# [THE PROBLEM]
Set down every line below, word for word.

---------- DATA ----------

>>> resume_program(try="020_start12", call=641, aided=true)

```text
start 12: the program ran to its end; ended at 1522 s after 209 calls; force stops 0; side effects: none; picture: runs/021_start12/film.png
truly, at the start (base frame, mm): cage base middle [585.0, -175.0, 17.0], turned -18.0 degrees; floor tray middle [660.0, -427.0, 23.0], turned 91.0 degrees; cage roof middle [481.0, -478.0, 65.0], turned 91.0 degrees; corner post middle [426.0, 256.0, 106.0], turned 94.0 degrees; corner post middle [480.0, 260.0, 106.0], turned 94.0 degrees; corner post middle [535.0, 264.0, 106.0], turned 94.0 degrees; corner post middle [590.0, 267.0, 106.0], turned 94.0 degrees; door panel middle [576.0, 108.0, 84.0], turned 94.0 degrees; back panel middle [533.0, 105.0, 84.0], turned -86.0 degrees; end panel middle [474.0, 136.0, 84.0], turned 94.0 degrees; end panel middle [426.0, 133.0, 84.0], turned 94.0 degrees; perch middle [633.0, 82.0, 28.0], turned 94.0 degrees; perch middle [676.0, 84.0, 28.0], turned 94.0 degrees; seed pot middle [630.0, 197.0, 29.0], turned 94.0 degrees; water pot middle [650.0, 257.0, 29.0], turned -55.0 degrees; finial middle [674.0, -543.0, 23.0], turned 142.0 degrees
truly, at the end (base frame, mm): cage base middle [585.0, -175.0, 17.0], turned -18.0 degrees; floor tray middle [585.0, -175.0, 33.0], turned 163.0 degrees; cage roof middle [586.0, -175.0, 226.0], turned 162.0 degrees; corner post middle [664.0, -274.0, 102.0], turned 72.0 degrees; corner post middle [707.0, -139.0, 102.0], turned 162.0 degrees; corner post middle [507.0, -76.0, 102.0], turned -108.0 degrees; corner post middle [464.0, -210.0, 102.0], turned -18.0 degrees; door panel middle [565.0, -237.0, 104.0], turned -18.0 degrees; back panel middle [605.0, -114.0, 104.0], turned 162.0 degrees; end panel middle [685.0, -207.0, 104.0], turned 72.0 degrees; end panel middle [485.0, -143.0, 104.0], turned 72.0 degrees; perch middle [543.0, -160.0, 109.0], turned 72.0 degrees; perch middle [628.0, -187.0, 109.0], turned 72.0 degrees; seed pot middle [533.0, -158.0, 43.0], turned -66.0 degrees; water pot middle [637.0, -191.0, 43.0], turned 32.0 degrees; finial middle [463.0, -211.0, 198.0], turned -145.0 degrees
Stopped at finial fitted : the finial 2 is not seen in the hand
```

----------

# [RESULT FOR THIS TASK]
>>> resume_program(try="020_start12", call=641, aided=true)

```text
start 12: the program ran to its end; ended at 1522 s after 209 calls; force stops 0; side effects: none; picture: runs/021_start12/film.png
truly, at the start (base frame, mm): cage base middle [585.0, -175.0, 17.0], turned -18.0 degrees; floor tray middle [660.0, -427.0, 23.0], turned 91.0 degrees; cage roof middle [481.0, -478.0, 65.0], turned 91.0 degrees; corner post middle [426.0, 256.0, 106.0], turned 94.0 degrees; corner post middle [480.0, 260.0, 106.0], turned 94.0 degrees; corner post middle [535.0, 264.0, 106.0], turned 94.0 degrees; corner post middle [590.0, 267.0, 106.0], turned 94.0 degrees; door panel middle [576.0, 108.0, 84.0], turned 94.0 degrees; back panel middle [533.0, 105.0, 84.0], turned -86.0 degrees; end panel middle [474.0, 136.0, 84.0], turned 94.0 degrees; end panel middle [426.0, 133.0, 84.0], turned 94.0 degrees; perch middle [633.0, 82.0, 28.0], turned 94.0 degrees; perch middle [676.0, 84.0, 28.0], turned 94.0 degrees; seed pot middle [630.0, 197.0, 29.0], turned 94.0 degrees; water pot middle [650.0, 257.0, 29.0], turned -55.0 degrees; finial middle [674.0, -543.0, 23.0], turned 142.0 degrees
truly, at the end (base frame, mm): cage base middle [585.0, -175.0, 17.0], turned -18.0 degrees; floor tray middle [585.0, -175.0, 33.0], turned 163.0 degrees; cage roof middle [586.0, -175.0, 226.0], turned 162.0 degrees; corner post middle [664.0, -274.0, 102.0], turned 72.0 degrees; corner post middle [707.0, -139.0, 102.0], turned 162.0 degrees; corner post middle [507.0, -76.0, 102.0], turned -108.0 degrees; corner post middle [464.0, -210.0, 102.0], turned -18.0 degrees; door panel middle [565.0, -237.0, 104.0], turned -18.0 degrees; back panel middle [605.0, -114.0, 104.0], turned 162.0 degrees; end panel middle [685.0, -207.0, 104.0], turned 72.0 degrees; end panel middle [485.0, -143.0, 104.0], turned 72.0 degrees; perch middle [543.0, -160.0, 109.0], turned 72.0 degrees; perch middle [628.0, -187.0, 109.0], turned 72.0 degrees; seed pot middle [533.0, -158.0, 43.0], turned -66.0 degrees; water pot middle [637.0, -191.0, 43.0], turned 32.0 degrees; finial middle [463.0, -211.0, 198.0], turned -145.0 degrees
Stopped at finial fitted : the finial 2 is not seen in the hand
```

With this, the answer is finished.